Title: Evidence for conjectured partition identities related to level 4 modules of the affine Lie algebra A_2^{(2)}
Speaker: Debajyoti Nandi, Rutgers University
Date: Monday, July 25, 2011 4:15pm
Location: CoRE Bldg, CoRE 301, Rutgers University, Busch Campus, Piscataway, NJ
Abstract:
Counting the graded dimensions of the vacuum spaces of various modules of affine Lie algebras in two different ways give interesting partition identities. For example, the famous Roger-Ramanujan identities can be proved using representations of the affine Lie algebra A_1^{(1)} (ref [LW]). Representation of other affine Lie algebras has been used to prove Roger-Ramanujan type identities in the works of Bos, Misra, Mandia. Capparelli proved certain partition identities using representations of A_2^{(2)} upto level 3.

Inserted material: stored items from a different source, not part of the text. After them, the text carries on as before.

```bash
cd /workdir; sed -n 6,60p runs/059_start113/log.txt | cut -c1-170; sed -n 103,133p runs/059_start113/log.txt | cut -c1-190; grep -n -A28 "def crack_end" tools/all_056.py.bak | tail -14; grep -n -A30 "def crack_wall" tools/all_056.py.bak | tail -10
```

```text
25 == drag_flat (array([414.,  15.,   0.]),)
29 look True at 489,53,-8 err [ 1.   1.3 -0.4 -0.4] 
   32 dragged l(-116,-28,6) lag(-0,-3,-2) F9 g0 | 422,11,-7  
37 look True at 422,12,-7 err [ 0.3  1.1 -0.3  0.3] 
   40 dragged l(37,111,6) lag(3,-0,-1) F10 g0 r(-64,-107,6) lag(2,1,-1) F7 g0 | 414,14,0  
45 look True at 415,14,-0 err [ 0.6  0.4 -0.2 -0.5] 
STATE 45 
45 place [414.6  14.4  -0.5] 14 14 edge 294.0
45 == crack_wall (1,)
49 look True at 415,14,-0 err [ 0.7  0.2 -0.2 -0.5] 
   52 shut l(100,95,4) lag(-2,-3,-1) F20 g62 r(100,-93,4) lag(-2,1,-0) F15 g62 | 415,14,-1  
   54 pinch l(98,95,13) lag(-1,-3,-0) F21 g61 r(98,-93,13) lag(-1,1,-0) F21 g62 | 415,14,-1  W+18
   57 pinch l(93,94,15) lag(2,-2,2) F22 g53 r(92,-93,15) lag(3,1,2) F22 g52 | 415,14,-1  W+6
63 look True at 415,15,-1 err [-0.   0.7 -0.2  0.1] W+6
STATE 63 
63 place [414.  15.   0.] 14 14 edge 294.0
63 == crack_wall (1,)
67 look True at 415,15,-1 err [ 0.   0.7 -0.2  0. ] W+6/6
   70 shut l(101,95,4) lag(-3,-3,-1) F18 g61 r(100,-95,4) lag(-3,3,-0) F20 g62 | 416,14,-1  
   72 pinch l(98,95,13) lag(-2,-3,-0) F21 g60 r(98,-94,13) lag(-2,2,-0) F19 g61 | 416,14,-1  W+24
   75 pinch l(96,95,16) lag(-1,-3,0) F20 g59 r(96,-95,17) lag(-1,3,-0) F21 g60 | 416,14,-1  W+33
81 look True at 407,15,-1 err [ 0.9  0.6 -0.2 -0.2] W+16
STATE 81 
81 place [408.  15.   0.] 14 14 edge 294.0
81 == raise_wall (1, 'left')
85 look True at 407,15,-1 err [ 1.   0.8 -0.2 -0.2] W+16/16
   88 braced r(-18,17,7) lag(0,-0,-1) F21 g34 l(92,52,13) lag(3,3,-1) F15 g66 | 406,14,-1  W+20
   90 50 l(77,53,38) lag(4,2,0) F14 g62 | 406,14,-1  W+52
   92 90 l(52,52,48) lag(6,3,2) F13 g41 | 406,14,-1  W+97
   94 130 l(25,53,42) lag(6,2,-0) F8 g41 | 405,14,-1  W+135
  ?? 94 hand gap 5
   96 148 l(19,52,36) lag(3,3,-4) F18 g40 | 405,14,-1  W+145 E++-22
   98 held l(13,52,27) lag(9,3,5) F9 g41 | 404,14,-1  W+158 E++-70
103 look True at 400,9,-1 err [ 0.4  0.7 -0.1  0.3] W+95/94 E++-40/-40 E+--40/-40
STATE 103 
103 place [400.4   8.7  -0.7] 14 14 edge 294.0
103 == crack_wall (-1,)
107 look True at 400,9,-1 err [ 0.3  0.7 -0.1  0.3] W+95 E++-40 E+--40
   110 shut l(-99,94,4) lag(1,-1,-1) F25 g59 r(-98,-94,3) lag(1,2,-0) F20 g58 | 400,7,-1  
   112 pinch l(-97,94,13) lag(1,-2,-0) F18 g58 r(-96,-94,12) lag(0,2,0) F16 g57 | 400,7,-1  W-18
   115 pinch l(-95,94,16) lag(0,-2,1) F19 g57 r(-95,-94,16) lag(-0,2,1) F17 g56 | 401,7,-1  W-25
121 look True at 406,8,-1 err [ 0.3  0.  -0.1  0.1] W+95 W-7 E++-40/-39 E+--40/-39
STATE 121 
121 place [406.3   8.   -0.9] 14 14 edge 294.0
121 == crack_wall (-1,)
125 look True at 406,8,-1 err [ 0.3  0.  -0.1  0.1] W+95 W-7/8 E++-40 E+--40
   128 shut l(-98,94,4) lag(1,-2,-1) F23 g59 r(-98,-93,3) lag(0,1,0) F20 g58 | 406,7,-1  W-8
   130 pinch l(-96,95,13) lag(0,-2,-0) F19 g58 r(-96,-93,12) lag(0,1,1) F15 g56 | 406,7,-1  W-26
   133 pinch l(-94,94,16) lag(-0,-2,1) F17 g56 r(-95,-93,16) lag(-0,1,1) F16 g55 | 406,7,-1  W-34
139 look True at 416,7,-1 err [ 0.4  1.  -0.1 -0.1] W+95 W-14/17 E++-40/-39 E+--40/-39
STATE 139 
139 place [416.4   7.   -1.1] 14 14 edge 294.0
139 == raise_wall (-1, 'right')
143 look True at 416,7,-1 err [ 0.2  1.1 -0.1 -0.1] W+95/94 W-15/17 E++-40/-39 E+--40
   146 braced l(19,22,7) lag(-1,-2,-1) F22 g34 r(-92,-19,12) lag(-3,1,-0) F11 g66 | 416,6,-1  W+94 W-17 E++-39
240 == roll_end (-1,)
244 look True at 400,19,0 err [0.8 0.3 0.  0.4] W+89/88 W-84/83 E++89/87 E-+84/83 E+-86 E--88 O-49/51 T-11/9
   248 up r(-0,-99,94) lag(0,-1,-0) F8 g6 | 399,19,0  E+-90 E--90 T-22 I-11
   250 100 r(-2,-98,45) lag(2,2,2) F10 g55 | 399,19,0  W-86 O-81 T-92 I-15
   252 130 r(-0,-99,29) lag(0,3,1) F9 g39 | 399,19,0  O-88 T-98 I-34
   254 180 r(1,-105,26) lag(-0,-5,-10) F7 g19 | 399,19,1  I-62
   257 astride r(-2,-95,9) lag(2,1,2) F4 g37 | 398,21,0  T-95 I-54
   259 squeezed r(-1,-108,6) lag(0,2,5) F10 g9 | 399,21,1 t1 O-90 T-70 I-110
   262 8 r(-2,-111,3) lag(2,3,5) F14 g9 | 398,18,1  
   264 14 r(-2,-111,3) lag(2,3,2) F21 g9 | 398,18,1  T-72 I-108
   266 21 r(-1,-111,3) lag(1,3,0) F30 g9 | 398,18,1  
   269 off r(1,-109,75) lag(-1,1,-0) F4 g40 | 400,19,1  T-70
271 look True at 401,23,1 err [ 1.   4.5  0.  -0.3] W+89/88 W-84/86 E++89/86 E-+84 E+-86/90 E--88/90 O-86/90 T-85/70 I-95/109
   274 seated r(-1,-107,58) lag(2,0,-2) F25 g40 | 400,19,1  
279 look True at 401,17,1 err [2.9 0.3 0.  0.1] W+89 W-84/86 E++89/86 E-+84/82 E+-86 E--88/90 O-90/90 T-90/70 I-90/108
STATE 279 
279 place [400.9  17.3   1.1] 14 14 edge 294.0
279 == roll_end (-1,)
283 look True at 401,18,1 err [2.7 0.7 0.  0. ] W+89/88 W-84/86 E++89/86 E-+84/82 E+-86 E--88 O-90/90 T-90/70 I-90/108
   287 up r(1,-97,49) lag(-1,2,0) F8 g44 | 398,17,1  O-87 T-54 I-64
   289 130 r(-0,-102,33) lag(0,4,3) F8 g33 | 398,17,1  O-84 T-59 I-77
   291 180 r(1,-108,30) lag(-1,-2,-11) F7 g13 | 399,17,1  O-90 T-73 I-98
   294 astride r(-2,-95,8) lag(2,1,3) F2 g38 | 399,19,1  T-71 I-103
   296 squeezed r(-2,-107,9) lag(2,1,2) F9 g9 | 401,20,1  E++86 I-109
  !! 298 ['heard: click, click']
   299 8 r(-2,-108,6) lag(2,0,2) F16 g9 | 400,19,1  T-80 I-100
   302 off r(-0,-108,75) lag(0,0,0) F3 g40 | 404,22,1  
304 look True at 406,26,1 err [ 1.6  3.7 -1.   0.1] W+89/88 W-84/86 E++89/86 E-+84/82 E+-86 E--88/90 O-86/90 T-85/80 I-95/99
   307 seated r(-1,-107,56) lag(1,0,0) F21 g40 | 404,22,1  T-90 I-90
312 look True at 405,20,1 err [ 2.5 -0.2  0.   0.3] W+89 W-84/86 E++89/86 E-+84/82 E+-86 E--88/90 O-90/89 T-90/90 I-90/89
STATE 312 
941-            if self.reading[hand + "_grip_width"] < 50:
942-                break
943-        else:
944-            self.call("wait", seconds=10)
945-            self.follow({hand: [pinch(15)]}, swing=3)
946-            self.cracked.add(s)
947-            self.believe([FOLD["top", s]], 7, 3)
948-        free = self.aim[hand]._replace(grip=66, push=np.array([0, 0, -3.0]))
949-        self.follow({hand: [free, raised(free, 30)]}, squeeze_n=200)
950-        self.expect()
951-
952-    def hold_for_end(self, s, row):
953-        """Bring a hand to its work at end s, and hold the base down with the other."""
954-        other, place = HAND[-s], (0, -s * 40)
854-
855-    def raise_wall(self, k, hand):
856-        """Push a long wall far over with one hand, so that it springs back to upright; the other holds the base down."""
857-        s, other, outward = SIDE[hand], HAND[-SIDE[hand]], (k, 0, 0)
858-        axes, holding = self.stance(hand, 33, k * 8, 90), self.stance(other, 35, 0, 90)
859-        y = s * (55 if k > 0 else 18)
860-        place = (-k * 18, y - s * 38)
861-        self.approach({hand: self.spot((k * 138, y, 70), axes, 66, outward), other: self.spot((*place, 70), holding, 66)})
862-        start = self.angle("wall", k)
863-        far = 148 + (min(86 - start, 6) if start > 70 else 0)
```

In this talk, I will present evidence for new (conjectured) partition identities using level 4 modules (level (4,0), and (2,1)) of A_2^{(2)}. For level (4,0), this identity states that the number of partitions of n using parts congruent to 2, 3, 4, 10, 11, 12 modulo 14 is the same as the number of partitions of n with parts greater than one, and with certain type of sub-partitions forbidden (e.g., two consecutive numbers cannot be parts, a part cannot repeat thrice, etc.).